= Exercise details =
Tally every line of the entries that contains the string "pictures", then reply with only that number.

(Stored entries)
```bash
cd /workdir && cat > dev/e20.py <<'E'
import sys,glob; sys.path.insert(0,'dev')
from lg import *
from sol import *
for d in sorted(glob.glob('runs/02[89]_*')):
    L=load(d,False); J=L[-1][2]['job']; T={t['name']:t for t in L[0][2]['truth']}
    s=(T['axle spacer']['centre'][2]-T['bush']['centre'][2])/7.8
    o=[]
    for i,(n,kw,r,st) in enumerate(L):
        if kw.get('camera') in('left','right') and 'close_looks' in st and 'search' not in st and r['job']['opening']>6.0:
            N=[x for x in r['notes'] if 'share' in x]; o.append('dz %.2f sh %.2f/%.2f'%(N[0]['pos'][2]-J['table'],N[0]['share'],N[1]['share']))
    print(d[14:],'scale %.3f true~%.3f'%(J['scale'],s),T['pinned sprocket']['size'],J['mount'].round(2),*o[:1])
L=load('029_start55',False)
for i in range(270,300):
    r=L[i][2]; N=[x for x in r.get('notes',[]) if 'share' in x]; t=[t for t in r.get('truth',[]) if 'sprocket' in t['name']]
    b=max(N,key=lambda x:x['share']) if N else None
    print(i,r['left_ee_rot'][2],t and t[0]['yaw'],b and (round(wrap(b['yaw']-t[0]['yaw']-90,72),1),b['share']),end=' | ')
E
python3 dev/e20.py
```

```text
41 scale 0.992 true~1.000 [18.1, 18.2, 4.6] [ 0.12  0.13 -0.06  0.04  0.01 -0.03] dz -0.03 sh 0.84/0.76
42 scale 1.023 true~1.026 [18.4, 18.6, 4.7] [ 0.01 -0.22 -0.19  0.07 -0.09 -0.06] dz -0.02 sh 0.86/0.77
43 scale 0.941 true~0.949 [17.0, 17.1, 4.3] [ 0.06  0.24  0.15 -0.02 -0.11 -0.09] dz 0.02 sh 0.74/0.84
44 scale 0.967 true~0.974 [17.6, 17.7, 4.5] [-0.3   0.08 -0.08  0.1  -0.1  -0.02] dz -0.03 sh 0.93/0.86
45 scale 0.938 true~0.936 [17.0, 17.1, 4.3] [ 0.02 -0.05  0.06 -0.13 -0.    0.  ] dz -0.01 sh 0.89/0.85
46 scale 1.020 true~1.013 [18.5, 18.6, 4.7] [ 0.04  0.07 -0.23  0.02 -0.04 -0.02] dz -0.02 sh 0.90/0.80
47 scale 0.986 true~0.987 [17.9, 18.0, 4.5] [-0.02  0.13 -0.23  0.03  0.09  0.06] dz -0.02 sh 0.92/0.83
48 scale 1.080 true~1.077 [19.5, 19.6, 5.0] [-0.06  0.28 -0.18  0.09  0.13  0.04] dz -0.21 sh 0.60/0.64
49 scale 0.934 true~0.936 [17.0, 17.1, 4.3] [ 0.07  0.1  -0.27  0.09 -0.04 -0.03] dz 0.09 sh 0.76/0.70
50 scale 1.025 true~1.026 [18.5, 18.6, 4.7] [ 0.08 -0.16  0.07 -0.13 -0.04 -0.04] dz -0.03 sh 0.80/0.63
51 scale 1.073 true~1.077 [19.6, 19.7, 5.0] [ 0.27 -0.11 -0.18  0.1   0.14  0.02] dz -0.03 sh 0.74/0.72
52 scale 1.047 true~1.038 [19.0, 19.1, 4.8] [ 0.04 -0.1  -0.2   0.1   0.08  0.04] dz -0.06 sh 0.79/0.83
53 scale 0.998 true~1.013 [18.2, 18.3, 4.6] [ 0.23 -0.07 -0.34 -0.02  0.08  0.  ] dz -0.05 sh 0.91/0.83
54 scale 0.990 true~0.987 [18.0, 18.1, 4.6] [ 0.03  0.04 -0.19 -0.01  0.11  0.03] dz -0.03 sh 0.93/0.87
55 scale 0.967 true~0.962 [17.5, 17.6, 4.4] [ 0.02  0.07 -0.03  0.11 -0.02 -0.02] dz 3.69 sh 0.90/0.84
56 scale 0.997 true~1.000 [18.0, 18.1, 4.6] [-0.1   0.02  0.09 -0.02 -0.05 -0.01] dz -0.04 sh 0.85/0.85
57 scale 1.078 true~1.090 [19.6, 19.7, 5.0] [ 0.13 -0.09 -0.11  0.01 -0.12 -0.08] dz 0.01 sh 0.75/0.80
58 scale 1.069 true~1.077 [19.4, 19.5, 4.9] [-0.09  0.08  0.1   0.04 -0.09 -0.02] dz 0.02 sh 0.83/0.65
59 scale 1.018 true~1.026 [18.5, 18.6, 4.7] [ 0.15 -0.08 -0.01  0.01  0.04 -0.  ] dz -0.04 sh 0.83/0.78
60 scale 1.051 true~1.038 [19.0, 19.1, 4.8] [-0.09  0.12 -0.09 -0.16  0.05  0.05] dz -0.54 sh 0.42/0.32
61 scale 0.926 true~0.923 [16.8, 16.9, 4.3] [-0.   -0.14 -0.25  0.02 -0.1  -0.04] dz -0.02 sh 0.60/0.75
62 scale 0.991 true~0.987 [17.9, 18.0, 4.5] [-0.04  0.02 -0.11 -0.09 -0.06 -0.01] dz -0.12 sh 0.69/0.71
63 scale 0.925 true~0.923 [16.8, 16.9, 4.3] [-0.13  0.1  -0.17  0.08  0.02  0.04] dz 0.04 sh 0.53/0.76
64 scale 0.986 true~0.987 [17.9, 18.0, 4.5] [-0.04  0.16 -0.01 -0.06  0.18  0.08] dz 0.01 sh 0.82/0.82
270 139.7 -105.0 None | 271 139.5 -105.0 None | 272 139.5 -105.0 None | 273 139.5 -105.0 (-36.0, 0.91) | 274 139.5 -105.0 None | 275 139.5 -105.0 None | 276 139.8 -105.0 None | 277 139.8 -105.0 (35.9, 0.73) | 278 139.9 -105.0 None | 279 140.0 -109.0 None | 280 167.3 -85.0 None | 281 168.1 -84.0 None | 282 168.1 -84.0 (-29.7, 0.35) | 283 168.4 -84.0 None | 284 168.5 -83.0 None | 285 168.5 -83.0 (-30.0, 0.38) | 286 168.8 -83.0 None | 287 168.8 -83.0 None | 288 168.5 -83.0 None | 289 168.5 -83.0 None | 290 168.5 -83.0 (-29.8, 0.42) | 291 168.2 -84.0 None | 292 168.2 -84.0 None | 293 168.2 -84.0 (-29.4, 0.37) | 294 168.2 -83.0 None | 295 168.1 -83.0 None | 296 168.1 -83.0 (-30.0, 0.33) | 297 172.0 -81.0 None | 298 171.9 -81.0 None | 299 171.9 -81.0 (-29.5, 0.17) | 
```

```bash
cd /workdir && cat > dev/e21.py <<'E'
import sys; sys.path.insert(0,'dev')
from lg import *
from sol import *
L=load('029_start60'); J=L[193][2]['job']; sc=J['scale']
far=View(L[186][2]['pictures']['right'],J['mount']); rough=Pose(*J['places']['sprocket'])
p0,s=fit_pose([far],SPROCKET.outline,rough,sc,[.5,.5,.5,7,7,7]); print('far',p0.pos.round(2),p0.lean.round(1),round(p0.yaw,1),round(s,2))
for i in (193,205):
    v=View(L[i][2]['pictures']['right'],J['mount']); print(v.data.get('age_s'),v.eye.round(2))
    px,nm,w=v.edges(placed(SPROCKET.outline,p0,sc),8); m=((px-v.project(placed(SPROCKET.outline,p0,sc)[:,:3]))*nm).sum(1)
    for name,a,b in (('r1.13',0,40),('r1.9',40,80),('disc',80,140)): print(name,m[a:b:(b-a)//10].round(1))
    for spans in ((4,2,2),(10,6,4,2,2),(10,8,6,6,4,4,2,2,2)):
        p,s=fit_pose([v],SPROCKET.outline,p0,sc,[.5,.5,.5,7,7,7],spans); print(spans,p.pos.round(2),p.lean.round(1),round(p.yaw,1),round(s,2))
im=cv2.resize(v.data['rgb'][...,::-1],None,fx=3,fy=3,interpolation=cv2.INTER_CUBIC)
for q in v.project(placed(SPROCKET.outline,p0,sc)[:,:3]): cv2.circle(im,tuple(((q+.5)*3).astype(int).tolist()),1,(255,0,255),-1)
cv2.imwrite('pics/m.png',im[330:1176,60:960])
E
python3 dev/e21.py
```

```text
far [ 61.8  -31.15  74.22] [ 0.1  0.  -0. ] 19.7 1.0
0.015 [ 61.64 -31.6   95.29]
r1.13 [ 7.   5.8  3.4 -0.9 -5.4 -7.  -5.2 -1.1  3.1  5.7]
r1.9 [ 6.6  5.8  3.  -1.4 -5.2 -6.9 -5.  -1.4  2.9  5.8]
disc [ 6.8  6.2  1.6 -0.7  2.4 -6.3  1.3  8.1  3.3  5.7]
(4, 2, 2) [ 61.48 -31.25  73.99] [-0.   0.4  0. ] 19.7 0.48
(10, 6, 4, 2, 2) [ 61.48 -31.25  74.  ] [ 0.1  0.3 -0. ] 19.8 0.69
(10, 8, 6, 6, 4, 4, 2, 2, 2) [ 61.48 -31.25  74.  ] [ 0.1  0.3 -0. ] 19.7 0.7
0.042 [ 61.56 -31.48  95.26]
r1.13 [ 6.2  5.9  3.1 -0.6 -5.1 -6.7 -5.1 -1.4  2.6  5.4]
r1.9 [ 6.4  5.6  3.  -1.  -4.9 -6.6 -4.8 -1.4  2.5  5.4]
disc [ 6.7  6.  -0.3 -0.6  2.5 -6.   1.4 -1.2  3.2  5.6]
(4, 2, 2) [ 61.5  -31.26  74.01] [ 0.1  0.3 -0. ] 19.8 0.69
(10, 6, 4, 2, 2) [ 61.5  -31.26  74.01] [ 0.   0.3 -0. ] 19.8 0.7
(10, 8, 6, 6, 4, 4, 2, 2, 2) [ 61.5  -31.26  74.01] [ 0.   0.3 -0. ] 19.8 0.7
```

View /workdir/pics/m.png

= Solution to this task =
2